As Clarance rose through the ranks in the Air Force, Allene had four more children, lost one of them at age 2, moved the family from one part of the world to another, and entertained often.

With her trusty 1944 Woman’s Home Companion Cook Book, she mastered the art of cooking for all occasions, while expertly developing her four growing children.

She was able to easily adapt to the ever-changing demands of being a military wife, and enjoyed the opportunity to live and collect mementos in places like London, Madrid, Washington, DC, and Tokyo.

Allene was thankful for her excellent teachers in Pampa, especially Mrs. Holloway, from whom she and Clarance both took typing and business courses. Anytime they were back in the Panhandle, they would make a special trip to Pampa just to visit her.

Another teacher had told her, “Don’t marry Clarance. If you do, you’ll just end up in some small podunk Texas town.” As Allene would often share, after living in four major world capitals, crossing the Atlantic and Pacific Oceans in luxury liners, and attending parties at the White House, she ended up in a wonderful, small Texas town, by choice, in 2002.

She was preceded in death by her husband of 78 years, Col. Clarance E. Shillings, daughters Valerie and Teresa, her parents, her brother Henry Lee, and son-in-law Jerry Stodghill.

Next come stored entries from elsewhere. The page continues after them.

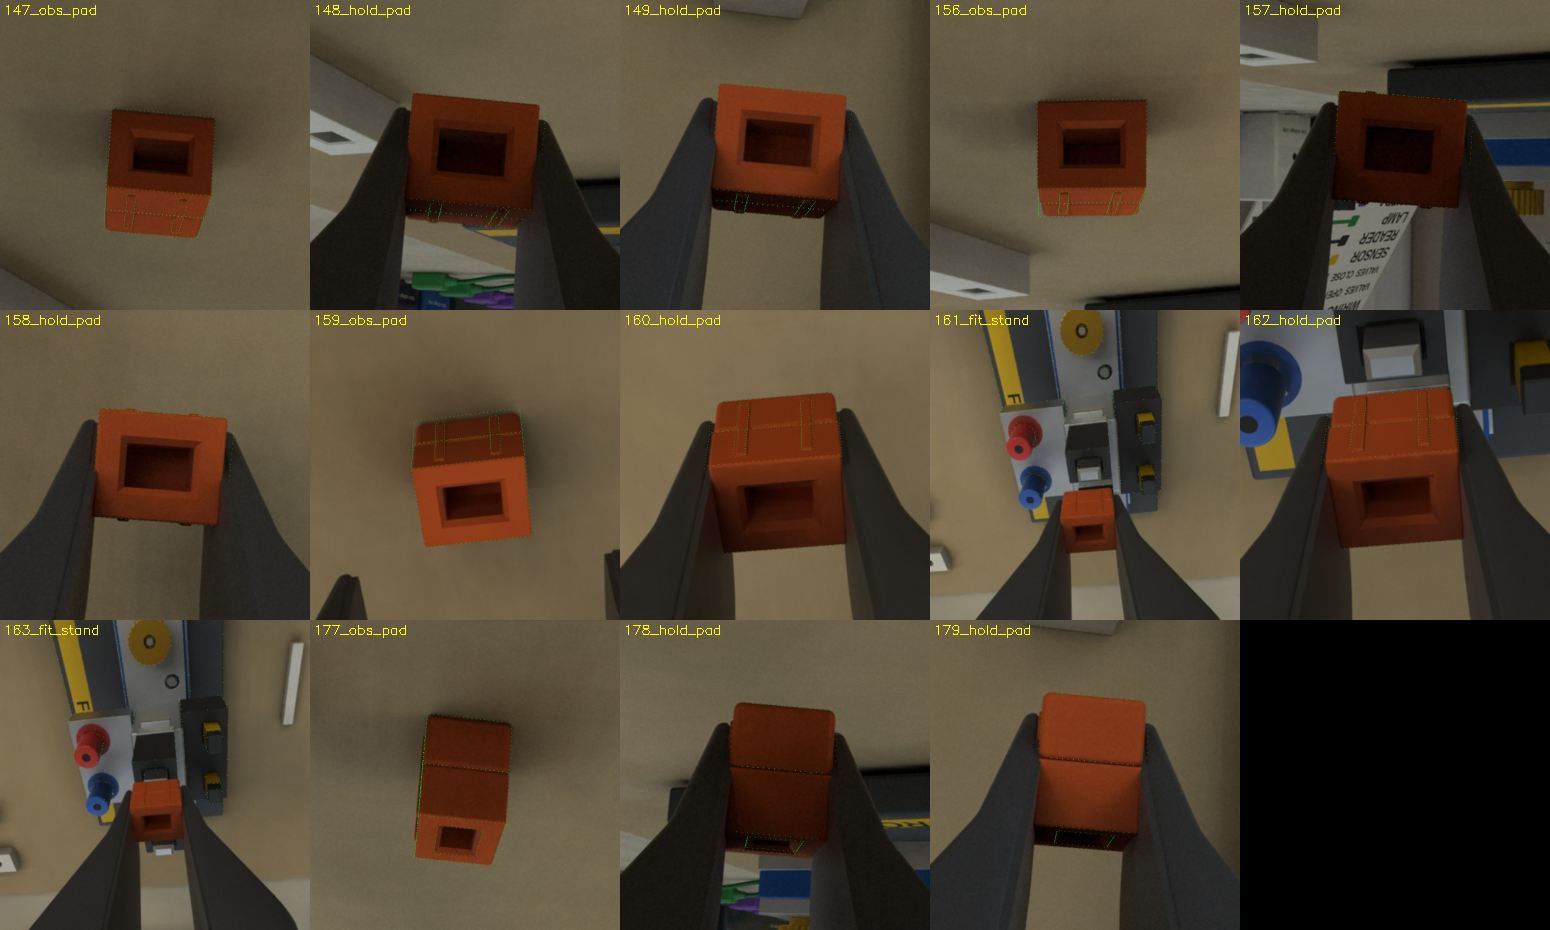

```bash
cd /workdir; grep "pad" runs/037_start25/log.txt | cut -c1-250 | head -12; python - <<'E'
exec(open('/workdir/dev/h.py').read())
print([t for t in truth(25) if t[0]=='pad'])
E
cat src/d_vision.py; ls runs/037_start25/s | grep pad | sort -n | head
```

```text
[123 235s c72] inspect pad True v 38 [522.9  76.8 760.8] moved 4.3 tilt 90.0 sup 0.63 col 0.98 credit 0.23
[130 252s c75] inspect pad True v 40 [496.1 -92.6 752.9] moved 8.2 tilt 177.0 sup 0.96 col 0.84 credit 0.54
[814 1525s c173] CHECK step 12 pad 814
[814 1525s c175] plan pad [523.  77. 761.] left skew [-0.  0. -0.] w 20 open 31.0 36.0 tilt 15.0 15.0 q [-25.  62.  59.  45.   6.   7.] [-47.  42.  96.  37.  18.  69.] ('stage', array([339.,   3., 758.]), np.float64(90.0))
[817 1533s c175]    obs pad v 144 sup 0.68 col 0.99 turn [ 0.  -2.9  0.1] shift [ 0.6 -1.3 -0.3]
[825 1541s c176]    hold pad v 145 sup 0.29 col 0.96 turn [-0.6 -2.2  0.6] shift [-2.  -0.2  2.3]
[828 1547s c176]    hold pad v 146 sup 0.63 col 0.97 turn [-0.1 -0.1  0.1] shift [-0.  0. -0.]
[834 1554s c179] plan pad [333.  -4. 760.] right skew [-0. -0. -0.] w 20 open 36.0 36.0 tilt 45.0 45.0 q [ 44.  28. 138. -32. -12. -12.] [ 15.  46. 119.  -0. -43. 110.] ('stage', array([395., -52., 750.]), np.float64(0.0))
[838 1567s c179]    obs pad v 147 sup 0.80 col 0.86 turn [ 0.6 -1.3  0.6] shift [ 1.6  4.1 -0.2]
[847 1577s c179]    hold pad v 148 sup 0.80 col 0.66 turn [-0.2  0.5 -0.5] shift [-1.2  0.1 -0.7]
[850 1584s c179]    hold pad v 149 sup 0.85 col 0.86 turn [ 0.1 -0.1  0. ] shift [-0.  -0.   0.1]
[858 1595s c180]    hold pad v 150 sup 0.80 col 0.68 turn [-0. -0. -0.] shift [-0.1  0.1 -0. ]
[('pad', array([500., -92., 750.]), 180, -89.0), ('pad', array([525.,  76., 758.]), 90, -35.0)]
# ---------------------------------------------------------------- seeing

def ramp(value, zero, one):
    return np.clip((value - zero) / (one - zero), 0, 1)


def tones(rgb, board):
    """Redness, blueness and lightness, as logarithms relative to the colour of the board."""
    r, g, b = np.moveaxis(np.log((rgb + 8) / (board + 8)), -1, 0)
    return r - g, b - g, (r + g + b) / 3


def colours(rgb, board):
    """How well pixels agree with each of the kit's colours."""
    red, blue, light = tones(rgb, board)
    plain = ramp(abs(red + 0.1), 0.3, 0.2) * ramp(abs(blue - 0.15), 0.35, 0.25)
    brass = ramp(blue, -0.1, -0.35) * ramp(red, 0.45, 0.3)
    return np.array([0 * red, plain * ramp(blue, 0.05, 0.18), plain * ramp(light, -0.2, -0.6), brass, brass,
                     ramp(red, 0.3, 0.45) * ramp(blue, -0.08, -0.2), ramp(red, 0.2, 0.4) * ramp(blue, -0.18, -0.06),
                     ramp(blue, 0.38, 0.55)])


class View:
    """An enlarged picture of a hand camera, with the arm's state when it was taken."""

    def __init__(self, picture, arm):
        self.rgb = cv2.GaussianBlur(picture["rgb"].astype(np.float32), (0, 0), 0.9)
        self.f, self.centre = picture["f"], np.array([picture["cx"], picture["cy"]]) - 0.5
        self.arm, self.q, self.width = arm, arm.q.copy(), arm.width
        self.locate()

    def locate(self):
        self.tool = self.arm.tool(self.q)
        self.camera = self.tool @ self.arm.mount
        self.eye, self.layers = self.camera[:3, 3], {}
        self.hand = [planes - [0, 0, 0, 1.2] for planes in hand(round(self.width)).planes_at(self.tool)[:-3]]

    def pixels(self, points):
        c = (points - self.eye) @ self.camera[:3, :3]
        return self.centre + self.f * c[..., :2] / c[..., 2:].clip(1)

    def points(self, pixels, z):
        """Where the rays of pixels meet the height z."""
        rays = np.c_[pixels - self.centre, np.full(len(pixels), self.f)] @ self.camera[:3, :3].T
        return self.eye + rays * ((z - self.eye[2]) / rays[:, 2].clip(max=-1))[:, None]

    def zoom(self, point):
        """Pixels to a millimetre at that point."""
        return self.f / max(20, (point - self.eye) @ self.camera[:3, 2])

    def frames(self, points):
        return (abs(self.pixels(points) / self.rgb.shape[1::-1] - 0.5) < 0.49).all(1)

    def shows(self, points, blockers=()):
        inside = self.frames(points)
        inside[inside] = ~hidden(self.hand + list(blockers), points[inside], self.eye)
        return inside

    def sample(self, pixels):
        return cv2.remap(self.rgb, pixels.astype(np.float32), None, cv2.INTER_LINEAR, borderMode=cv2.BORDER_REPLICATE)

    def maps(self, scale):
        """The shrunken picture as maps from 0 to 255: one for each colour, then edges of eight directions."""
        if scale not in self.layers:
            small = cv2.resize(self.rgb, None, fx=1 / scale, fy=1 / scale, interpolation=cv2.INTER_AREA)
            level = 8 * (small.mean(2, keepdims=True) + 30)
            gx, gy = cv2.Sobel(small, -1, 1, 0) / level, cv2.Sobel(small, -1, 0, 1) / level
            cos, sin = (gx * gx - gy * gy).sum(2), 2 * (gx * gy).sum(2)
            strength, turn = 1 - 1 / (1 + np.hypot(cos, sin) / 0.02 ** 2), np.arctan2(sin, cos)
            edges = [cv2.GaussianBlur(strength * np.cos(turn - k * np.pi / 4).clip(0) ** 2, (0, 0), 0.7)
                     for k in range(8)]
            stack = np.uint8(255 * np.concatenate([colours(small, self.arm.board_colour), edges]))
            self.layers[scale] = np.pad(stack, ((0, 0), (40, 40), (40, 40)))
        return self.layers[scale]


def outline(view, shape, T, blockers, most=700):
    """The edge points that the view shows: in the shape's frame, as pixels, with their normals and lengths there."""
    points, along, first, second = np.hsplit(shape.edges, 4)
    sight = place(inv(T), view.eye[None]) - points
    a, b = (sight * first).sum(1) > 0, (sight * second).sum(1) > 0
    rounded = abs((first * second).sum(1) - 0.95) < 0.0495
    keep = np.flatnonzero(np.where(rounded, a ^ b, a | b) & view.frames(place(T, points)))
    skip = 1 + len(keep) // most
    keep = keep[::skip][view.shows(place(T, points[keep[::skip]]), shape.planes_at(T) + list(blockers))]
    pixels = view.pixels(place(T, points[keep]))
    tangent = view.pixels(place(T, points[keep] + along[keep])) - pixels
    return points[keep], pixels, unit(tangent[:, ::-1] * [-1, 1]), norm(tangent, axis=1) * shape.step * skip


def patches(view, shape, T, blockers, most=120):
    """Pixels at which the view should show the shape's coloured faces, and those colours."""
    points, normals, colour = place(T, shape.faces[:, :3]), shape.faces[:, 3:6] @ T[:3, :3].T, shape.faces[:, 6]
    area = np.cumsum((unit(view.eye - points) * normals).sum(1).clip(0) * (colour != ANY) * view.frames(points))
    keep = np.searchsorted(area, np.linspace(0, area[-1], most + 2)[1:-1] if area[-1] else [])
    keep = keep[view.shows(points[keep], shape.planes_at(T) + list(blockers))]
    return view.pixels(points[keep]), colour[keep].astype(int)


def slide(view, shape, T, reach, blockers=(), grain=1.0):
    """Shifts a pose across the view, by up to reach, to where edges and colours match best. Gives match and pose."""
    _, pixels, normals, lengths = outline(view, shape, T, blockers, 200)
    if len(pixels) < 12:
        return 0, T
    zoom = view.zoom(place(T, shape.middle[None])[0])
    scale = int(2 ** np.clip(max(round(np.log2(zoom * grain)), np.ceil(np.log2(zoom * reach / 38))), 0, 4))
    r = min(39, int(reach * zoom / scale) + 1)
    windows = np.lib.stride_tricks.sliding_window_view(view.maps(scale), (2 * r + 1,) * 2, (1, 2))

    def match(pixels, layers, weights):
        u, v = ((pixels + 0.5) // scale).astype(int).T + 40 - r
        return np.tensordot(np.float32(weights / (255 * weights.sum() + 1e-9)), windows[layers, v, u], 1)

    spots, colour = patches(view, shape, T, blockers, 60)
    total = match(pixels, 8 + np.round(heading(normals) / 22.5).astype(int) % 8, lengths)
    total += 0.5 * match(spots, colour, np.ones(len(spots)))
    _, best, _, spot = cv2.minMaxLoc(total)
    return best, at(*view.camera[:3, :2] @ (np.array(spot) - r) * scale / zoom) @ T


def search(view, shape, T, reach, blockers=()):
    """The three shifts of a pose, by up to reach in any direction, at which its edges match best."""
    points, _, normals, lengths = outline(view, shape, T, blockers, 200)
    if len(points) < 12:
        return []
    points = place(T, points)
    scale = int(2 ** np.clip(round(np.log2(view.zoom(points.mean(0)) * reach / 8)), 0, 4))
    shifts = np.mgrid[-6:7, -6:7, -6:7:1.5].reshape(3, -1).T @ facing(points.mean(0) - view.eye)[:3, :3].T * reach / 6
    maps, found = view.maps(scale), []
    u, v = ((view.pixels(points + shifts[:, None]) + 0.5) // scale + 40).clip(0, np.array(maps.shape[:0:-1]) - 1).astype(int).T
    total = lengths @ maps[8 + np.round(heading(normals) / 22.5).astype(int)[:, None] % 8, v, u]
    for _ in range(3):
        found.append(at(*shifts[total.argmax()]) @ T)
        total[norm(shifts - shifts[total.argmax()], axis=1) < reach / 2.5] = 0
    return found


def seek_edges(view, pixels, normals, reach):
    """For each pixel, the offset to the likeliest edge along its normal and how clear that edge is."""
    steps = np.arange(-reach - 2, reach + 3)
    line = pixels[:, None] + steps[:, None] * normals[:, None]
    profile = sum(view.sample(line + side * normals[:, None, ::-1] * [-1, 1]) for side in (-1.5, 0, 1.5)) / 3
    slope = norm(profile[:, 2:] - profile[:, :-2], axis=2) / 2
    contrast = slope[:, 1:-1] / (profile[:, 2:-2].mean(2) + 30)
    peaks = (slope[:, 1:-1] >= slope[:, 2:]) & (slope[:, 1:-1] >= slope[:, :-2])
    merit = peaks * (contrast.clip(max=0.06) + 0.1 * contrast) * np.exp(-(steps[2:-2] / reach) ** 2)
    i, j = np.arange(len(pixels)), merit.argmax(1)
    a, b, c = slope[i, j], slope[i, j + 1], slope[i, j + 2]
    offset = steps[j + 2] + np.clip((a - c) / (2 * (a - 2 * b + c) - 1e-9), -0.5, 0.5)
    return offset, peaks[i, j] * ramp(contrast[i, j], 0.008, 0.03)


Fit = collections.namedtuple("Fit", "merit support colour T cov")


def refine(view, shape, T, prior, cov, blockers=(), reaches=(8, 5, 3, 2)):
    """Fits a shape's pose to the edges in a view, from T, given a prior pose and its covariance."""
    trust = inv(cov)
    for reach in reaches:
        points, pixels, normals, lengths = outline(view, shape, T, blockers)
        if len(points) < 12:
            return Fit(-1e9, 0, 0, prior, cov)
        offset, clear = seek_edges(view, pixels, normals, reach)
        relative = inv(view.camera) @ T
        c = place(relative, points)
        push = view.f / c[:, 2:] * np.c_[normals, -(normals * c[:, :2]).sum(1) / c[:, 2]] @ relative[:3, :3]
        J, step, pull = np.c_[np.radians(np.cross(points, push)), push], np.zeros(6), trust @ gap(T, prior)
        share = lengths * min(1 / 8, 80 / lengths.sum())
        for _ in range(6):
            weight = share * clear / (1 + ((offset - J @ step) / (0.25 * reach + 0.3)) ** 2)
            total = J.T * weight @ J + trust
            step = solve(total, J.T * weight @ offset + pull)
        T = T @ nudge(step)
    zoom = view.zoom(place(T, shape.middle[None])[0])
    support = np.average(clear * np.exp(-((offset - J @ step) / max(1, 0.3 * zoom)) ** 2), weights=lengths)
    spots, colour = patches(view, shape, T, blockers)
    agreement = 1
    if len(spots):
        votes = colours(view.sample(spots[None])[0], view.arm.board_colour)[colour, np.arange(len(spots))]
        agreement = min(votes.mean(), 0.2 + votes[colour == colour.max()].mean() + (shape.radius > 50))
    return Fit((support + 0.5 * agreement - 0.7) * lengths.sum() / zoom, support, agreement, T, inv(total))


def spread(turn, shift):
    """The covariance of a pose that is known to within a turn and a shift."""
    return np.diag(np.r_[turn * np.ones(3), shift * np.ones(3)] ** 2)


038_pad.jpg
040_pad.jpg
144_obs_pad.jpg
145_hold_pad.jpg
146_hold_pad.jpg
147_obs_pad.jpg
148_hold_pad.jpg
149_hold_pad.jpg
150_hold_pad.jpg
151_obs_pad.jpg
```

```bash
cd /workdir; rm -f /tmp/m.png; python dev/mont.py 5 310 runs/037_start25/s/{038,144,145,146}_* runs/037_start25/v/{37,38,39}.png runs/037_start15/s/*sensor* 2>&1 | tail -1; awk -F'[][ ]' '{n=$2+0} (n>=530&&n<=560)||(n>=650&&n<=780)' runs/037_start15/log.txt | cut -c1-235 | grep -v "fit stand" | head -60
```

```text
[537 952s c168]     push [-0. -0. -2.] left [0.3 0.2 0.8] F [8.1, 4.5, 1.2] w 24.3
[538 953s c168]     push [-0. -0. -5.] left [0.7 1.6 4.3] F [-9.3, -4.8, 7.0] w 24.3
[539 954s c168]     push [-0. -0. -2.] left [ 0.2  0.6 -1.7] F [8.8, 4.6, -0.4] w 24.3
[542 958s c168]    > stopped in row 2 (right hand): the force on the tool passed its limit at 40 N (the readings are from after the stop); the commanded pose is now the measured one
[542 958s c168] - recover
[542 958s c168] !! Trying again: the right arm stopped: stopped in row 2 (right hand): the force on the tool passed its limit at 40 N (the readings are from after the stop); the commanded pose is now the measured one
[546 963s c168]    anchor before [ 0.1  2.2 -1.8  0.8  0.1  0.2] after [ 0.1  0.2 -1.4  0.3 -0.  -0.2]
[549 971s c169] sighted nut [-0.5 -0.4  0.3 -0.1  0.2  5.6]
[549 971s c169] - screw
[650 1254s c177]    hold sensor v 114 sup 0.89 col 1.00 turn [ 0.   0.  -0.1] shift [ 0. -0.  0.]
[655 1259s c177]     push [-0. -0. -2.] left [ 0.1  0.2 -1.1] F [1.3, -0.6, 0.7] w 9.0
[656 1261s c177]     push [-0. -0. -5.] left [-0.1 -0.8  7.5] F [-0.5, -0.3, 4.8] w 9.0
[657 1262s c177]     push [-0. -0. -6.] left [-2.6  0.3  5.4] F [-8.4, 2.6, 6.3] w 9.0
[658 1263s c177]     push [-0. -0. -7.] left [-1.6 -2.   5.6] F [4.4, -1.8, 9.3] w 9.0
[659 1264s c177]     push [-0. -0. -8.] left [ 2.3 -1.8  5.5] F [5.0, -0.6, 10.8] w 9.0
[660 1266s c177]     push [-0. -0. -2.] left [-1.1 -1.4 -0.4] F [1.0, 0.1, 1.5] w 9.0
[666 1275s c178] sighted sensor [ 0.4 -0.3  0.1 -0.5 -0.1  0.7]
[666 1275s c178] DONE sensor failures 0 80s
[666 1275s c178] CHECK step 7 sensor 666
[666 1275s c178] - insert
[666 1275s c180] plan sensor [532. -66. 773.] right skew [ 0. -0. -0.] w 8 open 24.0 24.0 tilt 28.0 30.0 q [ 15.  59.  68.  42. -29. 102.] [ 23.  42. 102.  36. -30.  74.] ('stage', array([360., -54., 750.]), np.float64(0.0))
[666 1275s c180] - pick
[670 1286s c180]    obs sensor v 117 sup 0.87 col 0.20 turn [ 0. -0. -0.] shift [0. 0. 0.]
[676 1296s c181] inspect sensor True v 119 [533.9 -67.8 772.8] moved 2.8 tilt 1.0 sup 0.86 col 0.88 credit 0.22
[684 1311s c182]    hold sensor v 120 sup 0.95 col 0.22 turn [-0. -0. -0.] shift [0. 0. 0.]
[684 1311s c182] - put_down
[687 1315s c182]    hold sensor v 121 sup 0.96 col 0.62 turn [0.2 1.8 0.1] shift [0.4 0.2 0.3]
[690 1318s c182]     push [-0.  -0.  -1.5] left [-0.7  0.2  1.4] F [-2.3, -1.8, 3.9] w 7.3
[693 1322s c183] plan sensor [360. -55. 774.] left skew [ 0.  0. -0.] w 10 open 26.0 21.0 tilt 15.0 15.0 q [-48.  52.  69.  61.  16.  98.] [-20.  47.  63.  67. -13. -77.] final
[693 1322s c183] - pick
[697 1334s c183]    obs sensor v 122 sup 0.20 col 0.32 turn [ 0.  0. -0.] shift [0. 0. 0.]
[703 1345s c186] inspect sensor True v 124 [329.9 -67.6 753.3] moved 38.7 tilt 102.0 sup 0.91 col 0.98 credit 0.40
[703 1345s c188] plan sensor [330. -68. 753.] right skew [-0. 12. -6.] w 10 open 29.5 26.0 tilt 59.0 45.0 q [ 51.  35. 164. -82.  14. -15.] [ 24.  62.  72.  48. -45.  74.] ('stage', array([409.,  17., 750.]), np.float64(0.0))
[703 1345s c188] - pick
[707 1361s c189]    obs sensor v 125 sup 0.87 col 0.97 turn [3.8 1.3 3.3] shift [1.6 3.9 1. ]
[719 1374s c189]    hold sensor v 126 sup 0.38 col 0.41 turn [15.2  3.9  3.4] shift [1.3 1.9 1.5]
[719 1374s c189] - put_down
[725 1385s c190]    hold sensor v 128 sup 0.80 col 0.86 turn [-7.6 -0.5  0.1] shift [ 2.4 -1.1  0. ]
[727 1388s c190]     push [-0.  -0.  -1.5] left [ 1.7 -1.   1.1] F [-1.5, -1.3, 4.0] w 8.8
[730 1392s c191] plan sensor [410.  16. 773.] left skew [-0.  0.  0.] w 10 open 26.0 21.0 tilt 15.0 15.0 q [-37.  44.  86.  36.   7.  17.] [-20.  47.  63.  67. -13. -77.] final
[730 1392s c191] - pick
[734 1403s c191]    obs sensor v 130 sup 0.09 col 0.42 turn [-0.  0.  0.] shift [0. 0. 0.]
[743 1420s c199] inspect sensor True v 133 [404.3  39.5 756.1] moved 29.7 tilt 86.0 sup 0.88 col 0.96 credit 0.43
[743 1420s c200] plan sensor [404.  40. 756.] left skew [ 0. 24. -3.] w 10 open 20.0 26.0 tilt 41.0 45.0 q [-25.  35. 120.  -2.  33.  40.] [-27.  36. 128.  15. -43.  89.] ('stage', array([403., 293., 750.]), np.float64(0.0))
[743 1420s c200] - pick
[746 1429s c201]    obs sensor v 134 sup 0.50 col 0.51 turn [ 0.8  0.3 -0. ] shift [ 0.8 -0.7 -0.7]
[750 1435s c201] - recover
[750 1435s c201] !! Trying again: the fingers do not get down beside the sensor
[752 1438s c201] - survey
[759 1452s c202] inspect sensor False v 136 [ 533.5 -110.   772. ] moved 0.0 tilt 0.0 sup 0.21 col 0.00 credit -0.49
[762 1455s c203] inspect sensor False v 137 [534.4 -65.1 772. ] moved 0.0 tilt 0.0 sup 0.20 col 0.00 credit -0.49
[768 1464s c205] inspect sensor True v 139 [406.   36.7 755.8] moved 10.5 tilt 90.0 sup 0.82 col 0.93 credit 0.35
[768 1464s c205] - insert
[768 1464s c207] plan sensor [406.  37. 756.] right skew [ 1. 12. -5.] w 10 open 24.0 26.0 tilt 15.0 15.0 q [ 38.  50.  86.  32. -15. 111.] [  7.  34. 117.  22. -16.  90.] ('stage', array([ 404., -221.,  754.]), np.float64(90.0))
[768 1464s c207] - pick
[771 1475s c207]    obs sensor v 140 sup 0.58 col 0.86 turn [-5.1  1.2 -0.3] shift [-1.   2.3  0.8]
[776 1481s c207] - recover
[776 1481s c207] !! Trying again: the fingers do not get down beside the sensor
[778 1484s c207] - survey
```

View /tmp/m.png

Allene is survived by her children, Sharon Stodghill of Trinidad, CO, Kent (Jill) Shillings of Goldthwaite, and Candace (Ray) Fitzpatrick of Plano, TX, 7 grandchildren, 10 great- grandchildren, and numerous nieces and nephews.

Visitation will be from 2-4 on Sunday, December 3, at Stacy-Wilkins Funeral Home in Goldthwaite. A short graveside service will be held the following morning.

In lieu of flowers, the family requests that you reach out to an elder in your family or community and ask them to share a story or two with you. Then, listen with reverence.